If you don't want anyone picking up your wifi traffic you encrypt it. Welcome to the year 2000.
Blessed are the pessimists, for they have made backups.
that this would end up being less about Google getting in trouble for scraping unsecured data and more about educating the general public on how to secure their networks. Aside from the fact that Google probably shouldn't have done it in the first place, this should be wake up call to everyone with an unsecured wireless network.
Maybe someday people won't be stupid enough to transmit passwords in the clear and expect privacy. It's not like the technology to do it doesn't exit, people are just too resistant to chance and "inconvenience".
A man can dream though, a man can dream...
"linux is just DOS with a UNIX like syntax" -- Galactic Dominator (944134)
It wasn't intercepted between the sender and recipient.
The sender sent it to the recipient, AND ALSO broadcast it, over the air, in the clear, to anybody who cared to listen.
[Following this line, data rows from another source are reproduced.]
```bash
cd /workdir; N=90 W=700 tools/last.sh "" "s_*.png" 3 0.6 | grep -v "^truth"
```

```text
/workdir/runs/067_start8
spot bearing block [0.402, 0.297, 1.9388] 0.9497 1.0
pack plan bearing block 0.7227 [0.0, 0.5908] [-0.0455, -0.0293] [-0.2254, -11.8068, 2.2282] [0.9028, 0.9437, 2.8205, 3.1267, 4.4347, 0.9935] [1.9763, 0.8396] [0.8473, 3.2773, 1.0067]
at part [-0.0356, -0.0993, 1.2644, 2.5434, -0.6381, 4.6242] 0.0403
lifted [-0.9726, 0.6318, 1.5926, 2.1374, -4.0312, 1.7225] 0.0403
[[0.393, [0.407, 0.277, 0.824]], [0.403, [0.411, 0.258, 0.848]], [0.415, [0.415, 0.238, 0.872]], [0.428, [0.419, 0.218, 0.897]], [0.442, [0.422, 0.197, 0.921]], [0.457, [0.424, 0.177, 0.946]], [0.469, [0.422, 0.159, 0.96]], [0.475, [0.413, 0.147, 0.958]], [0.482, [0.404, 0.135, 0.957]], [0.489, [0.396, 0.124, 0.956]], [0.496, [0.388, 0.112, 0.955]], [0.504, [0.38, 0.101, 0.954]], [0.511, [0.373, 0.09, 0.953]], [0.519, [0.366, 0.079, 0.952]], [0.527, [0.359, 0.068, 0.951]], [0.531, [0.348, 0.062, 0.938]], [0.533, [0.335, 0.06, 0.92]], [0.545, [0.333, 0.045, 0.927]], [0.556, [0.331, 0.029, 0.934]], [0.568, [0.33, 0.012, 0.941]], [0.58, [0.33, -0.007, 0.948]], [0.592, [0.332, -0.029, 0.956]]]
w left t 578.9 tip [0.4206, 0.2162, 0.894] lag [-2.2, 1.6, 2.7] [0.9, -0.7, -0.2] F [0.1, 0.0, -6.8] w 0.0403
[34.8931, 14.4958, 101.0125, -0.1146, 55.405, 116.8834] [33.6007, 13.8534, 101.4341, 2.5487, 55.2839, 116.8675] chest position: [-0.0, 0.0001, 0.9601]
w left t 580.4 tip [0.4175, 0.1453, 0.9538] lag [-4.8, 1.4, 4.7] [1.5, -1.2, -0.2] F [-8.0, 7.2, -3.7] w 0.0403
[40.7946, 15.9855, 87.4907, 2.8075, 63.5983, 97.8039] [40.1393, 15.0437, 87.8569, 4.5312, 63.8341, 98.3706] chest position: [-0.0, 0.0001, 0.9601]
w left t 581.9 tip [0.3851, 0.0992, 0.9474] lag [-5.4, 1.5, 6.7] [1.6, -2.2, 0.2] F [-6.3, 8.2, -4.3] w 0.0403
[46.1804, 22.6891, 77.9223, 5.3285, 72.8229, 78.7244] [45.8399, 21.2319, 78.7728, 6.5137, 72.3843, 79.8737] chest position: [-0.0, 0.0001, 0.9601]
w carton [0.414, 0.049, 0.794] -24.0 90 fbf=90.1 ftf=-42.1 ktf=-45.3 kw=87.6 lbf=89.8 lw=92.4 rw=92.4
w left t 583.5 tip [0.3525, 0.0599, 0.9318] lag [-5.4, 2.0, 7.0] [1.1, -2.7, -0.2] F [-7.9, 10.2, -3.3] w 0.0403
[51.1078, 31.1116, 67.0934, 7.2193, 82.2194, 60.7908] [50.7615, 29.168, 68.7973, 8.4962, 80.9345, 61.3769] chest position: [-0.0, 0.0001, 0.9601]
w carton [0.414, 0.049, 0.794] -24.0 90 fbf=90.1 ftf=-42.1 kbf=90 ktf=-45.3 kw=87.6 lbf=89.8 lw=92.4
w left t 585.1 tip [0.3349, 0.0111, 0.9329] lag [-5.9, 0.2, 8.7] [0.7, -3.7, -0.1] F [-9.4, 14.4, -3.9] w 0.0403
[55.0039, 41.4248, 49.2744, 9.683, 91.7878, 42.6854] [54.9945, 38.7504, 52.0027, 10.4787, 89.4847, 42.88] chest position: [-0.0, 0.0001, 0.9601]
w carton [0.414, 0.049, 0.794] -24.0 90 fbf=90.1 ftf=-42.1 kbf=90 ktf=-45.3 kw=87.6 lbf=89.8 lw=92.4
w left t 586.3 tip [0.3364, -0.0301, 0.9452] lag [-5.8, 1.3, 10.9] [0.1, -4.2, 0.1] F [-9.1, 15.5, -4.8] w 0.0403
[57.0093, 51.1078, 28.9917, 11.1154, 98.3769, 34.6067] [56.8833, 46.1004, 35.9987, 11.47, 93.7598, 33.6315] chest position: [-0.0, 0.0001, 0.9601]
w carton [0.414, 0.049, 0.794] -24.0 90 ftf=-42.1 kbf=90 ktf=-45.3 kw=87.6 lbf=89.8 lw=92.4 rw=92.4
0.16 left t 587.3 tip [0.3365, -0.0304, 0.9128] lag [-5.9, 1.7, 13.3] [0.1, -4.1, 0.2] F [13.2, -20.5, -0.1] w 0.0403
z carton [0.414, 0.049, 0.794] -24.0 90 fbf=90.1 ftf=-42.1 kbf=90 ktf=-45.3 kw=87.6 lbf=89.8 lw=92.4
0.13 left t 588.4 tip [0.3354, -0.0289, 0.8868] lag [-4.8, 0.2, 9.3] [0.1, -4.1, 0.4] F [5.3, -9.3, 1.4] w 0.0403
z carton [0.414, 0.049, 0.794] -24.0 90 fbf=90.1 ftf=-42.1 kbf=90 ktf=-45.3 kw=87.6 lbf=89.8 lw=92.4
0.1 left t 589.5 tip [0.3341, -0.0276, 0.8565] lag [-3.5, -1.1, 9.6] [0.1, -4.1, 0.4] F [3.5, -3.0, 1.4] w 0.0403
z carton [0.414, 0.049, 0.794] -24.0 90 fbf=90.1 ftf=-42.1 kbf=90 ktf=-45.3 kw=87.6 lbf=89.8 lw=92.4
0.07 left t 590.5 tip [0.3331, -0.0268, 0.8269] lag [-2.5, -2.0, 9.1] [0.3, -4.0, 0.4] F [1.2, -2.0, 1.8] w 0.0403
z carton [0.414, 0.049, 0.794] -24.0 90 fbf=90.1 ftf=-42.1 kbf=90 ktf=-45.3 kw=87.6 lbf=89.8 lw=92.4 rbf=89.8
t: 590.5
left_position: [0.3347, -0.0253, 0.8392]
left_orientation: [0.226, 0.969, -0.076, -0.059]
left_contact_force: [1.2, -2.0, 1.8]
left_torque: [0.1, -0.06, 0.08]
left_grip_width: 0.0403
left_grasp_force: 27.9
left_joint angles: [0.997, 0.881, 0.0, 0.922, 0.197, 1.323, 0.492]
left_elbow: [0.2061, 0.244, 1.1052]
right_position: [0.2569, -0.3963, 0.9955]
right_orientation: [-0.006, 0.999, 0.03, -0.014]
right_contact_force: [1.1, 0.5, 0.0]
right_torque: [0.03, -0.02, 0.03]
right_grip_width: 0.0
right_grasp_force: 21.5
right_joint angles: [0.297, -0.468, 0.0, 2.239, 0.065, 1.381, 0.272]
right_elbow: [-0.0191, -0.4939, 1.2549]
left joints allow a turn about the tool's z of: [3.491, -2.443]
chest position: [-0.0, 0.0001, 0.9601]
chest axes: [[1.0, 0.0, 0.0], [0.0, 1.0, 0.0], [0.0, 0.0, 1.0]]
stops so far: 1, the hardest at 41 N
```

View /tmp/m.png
People should realize that everyone can do this, it's not some multi-million dollar decryption device Google built. So instead of pointing the finger at Google for perhaps "something bad" they did, it's more wise to start educating WiFi operators about the dangers that come with opening their networks, perhaps "something good", but it can be abused.
It doesn't matter.
The ECPA does not distinguish between wired and wireless communications.
--
BMO
Those people were transmitting those passwords and e-mails in the clear over a broadcast medium (ie. to everybody in range who was listening). Google was in range and listening and heard them. That's like saying "I was shouting my password at the top of my lungs on the streetcorner and someone overheard me and wrote it down!": yes there's a problem, but it's not with the person who wrote the password down. It's with you, for thinking you can shout things in public and somehow miraculously have them remain private and confidential.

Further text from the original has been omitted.